Crop defense systems

While the team connected the broken inceptin receptor to a muted distress call, the exact downstream immune signaling pathway isn’t fully understood. The authors suspect that the highly specific caterpillar detection they saw piggybacks on the plant’s general wound response, potentially triggering secondary internal alarms known as damage-associated molecular patterns, or DAMPs. Exactly how the initial receptor activation ultimately translates into the production of volatile organic compounds remains a puzzle.

Another caveat lies in the choice of the attacker. The Spodoptera exigua, known as the beet armyworm, is a generalist herbivore, meaning it feeds on a wide variety of plants and is rather susceptible to botanical defenses. Specialist herbivores that feed on specific plants likely evolve metabolic countermeasures to detoxify or otherwise bypass chemical defenses of their hosts. In the study, the researchers acknowledge that we’re not yet sure whether a functional inceptin receptor provides broad-spectrum resistance, or if specialized pests can fool this alarm system.
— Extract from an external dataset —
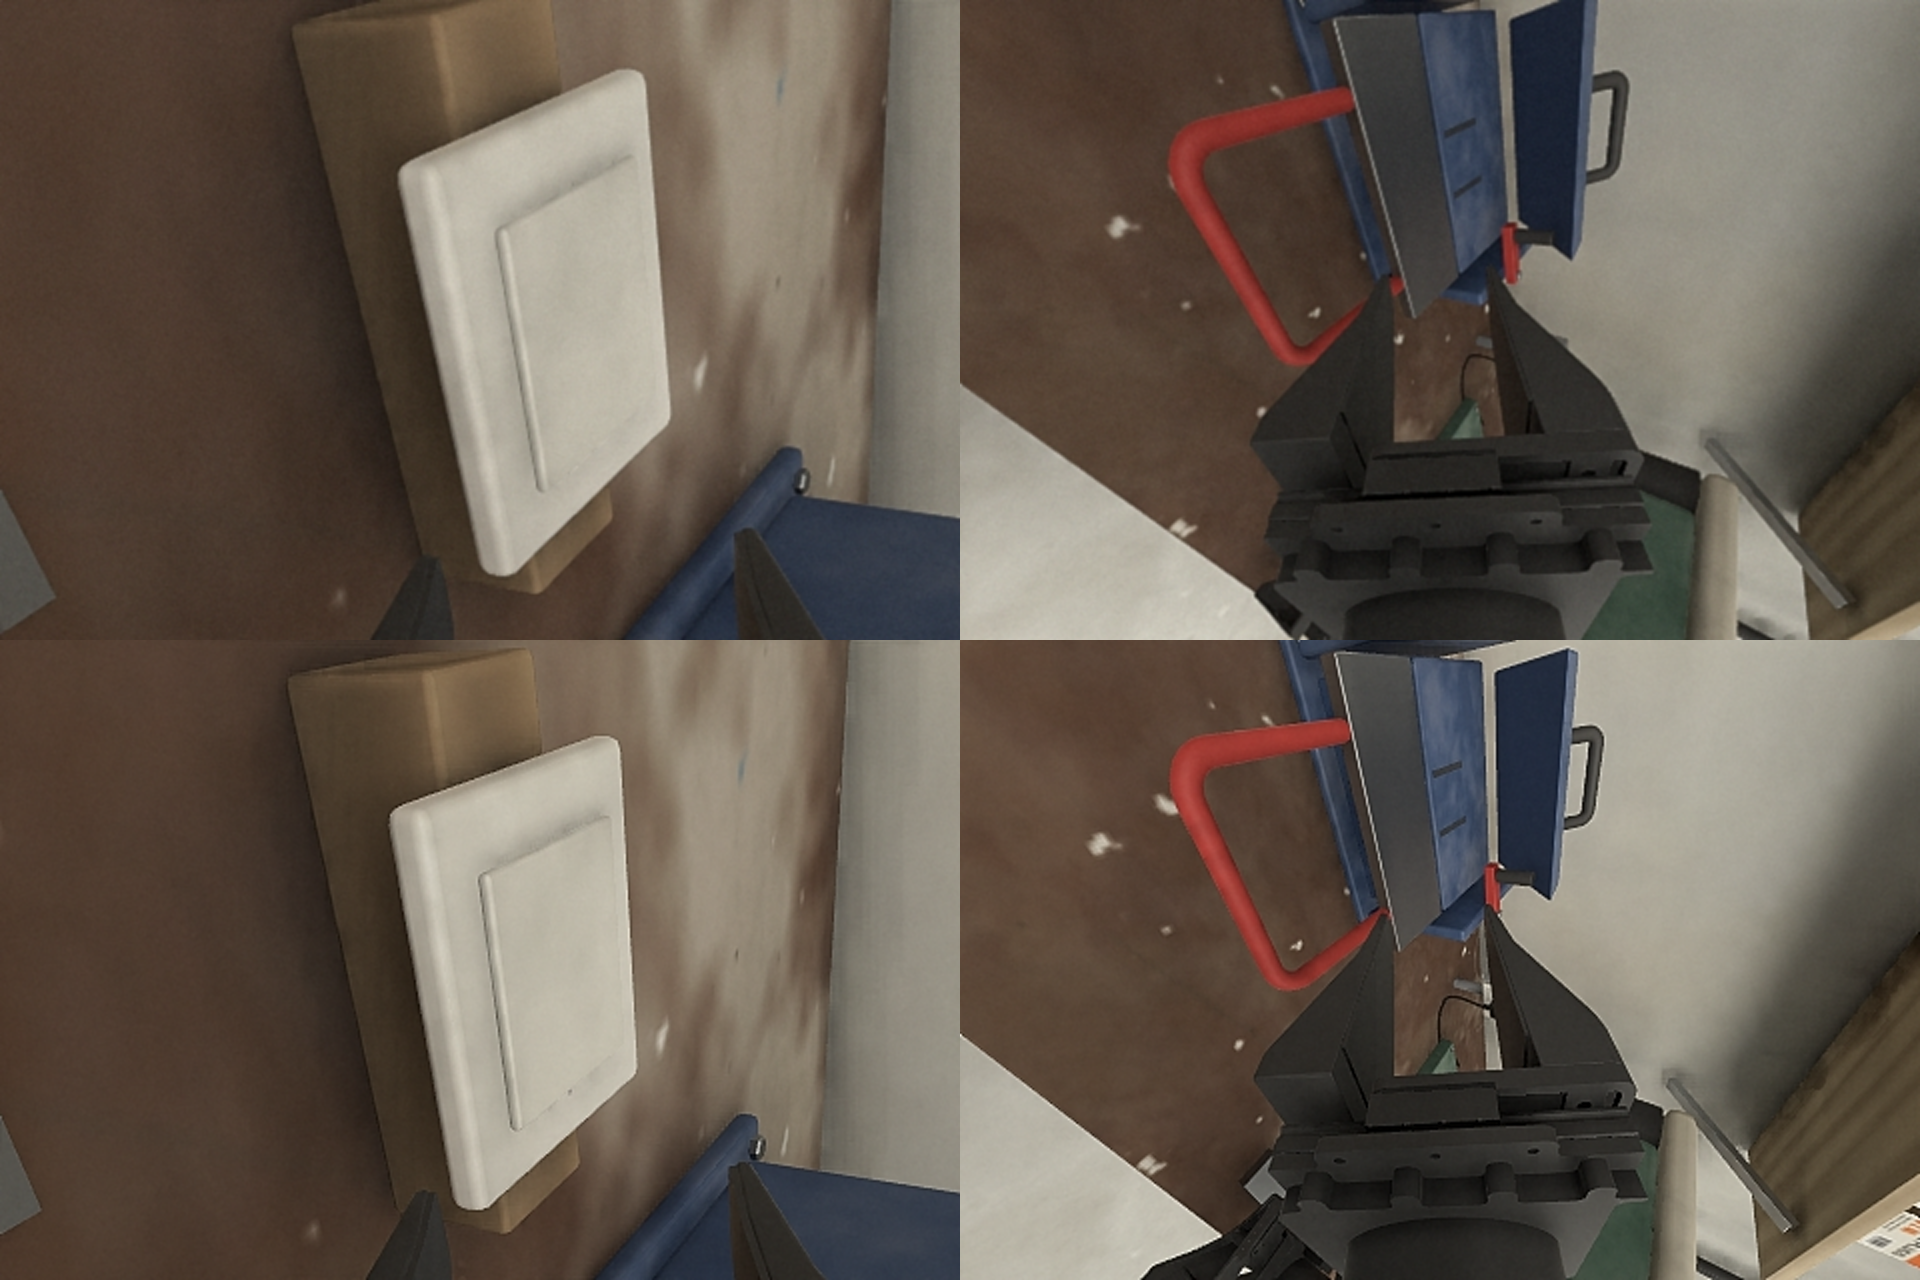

Finally, in the Oaxacan field test, the team showed that predatory wasps use the airborne distress signals to find their prey, but the relative importance of direct leaf defenses versus this indirect wasp recruitment isn’t clear. In their future research, the scientists want to investigate this in more detail. Still, the team hopes their work will help us better protect crops like bean plants from pests.

“Today, we do that with chemicals, with pesticides, but if we could use the best receptors and the best volatiles from lots of different plants, maybe we might be able to confer immunity to most problematic pests or pathogens in a sort of targeted way,” Steinbrenner says. “That’s the big picture, the goal of our lab in the long run. And I think doing that would mean understanding more of these types of receptors and volatiles.”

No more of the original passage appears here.